Depois do impactante “Amanhã vai ser pior”, Marcelo Conde nos apresenta este “Ao perdedor, os pombos”, uma sofisticada narrativa protagonizada pelo publicitário carioca Eduardo em que, de maneira corajosa – como a boa literatura precisa ser –, são satirizadas, além de outros ruídos e brutalidades contemporâneas, a masculinidade urbana, sua violenta prevalência, e a hipnose operada pelo desejo de fazer parte da grande luz neoliberal ainda tão dependente dos truques da linguagem publicitária.
Em um conjunto de cenas e momentos narrativos muito bem construídos, há, pelo menos, duas passagens em que, afirmo com toda convicção, o autor leva sua escrita ao patamar máximo que um texto literário pode chegar.
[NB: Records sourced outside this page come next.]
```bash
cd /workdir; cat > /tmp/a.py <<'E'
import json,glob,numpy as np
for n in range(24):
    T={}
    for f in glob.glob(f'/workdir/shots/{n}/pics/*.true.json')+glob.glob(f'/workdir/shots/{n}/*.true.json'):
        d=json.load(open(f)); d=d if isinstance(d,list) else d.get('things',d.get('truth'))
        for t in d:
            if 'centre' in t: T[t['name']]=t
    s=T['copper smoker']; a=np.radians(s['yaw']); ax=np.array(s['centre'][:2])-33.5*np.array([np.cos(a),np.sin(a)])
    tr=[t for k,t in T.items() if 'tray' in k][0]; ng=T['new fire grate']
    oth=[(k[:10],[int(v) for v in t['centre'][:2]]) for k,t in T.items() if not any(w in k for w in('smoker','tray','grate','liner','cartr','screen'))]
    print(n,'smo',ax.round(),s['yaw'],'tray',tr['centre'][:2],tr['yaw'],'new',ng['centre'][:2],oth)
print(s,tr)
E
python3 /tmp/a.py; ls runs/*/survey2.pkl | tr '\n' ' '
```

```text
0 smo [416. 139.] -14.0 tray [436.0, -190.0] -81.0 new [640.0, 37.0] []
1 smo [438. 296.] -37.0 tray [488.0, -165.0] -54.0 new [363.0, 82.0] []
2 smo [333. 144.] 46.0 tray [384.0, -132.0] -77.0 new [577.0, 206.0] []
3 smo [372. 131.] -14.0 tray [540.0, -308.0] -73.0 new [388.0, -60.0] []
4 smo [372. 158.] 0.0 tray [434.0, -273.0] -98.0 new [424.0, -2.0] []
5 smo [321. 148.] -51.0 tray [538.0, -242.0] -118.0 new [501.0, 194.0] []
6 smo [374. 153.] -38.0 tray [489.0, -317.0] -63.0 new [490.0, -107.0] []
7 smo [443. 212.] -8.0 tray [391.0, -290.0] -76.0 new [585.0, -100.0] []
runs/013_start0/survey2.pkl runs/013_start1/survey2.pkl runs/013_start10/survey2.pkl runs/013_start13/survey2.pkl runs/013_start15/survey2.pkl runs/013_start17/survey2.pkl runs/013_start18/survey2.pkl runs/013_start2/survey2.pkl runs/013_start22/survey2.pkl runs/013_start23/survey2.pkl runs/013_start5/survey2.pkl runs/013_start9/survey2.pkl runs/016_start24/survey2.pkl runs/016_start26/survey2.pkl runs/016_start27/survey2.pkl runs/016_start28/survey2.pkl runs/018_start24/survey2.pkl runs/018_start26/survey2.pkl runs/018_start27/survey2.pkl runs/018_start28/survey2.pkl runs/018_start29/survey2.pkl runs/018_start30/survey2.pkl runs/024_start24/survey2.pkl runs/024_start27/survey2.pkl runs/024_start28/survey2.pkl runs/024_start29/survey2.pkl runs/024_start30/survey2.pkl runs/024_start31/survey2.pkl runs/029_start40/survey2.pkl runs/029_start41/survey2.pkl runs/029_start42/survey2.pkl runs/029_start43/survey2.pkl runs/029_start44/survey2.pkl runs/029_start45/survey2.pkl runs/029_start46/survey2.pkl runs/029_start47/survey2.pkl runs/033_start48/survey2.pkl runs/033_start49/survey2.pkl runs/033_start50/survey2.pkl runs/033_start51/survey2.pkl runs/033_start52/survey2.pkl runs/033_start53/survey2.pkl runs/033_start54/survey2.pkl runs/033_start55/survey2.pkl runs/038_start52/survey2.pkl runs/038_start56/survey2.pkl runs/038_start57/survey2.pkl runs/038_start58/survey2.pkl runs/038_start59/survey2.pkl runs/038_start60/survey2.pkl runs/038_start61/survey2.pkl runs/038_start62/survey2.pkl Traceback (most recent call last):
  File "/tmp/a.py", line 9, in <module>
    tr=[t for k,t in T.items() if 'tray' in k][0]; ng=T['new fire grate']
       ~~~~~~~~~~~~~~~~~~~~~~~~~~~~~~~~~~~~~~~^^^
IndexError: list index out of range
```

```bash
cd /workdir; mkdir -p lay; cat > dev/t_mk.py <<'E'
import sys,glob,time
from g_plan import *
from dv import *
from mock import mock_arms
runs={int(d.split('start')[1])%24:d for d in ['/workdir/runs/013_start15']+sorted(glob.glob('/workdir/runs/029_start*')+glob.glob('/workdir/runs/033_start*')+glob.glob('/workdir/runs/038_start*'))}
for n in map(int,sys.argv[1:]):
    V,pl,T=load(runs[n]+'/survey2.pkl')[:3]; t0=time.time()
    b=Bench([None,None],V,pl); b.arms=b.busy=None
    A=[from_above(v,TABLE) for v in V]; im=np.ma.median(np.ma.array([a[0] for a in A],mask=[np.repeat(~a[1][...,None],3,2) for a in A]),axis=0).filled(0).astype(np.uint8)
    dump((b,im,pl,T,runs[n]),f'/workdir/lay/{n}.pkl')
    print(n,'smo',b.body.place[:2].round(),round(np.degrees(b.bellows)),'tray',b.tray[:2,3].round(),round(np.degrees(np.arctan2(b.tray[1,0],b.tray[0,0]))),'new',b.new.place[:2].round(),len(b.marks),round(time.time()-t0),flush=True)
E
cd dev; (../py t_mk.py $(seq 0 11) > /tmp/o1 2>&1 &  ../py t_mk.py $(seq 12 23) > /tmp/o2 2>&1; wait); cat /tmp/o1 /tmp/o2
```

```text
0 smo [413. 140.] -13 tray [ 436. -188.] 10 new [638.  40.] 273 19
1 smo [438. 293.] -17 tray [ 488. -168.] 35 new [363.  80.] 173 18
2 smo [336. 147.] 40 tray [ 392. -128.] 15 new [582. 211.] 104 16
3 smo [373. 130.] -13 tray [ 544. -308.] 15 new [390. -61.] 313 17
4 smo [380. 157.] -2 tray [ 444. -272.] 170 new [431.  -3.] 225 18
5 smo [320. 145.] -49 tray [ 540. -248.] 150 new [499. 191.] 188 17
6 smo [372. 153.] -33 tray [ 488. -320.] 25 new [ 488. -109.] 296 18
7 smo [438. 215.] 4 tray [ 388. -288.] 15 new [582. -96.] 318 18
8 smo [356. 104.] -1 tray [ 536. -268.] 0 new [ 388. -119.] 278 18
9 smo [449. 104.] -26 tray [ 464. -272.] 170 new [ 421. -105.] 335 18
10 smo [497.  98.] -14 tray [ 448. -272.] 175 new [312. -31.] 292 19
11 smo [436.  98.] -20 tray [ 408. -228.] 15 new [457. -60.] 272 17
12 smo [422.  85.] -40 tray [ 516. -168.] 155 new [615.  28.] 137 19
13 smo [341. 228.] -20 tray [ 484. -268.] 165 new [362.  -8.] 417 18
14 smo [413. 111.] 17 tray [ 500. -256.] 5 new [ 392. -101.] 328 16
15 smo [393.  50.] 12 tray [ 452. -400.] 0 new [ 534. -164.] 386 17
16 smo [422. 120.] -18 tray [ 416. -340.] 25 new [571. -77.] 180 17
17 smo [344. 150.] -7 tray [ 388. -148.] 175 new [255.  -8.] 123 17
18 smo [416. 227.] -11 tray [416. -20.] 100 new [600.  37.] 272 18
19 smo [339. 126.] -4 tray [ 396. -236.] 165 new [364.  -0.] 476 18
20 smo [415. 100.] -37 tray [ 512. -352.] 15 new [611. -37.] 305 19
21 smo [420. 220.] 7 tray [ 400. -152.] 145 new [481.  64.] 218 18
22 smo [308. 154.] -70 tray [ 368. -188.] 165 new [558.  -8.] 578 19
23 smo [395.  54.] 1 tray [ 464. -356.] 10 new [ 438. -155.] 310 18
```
São passagens de exposição e profundo escrutínio do absurdo da existência humana em um grau que poucas vezes se encontra na literatura brasileira contemporânea.
Não é literatura engajada, não é literatura para leitoras e leitores que buscam conforto em histórias que apenas confirmam suas sensibilidades, suas certezas e buscas por esperança. Literatura madura não promete esperança, apenas – e isso está longe de ser pouco – entrega a verdade que só aquela autora ou aquele autor, com a força da sua voz singular, pode entregar. E Marcelo e sua literatura, com seu sarcasmo, suas minúcias e seu humor, têm muito a nos entregar.
Indo direto ao ponto: temos aqui um romance que, elegendo um protagonista tóxico absorvido pelos incontornáveis endividamentos do corpo e da alma que sustentam nossas patéticas vaidades e ilusões – sem deixar de propor nas entrelinhas uma profunda reflexão ética sobre a velocidade que funciona para encobrir desespero neste mundo que está sempre por colapsar –, prende, diverte, envolve, abala. Um livro que, depois de iniciado, é impossível de se largar.
A Aboio acerta ao editar este autor que já é uma das vozes mais importantes da atual geração.
Paulo Scott
SOBRE O AUTOR
Marcelo Conde nasceu no Rio de Janeiro. Viveu por Tereza anos em São Paulo, até se mudar, em 2019, para Barcelona. Hoje, mora em Madrid. É autor do romance “Amanhã vai ser pior” (Patuá).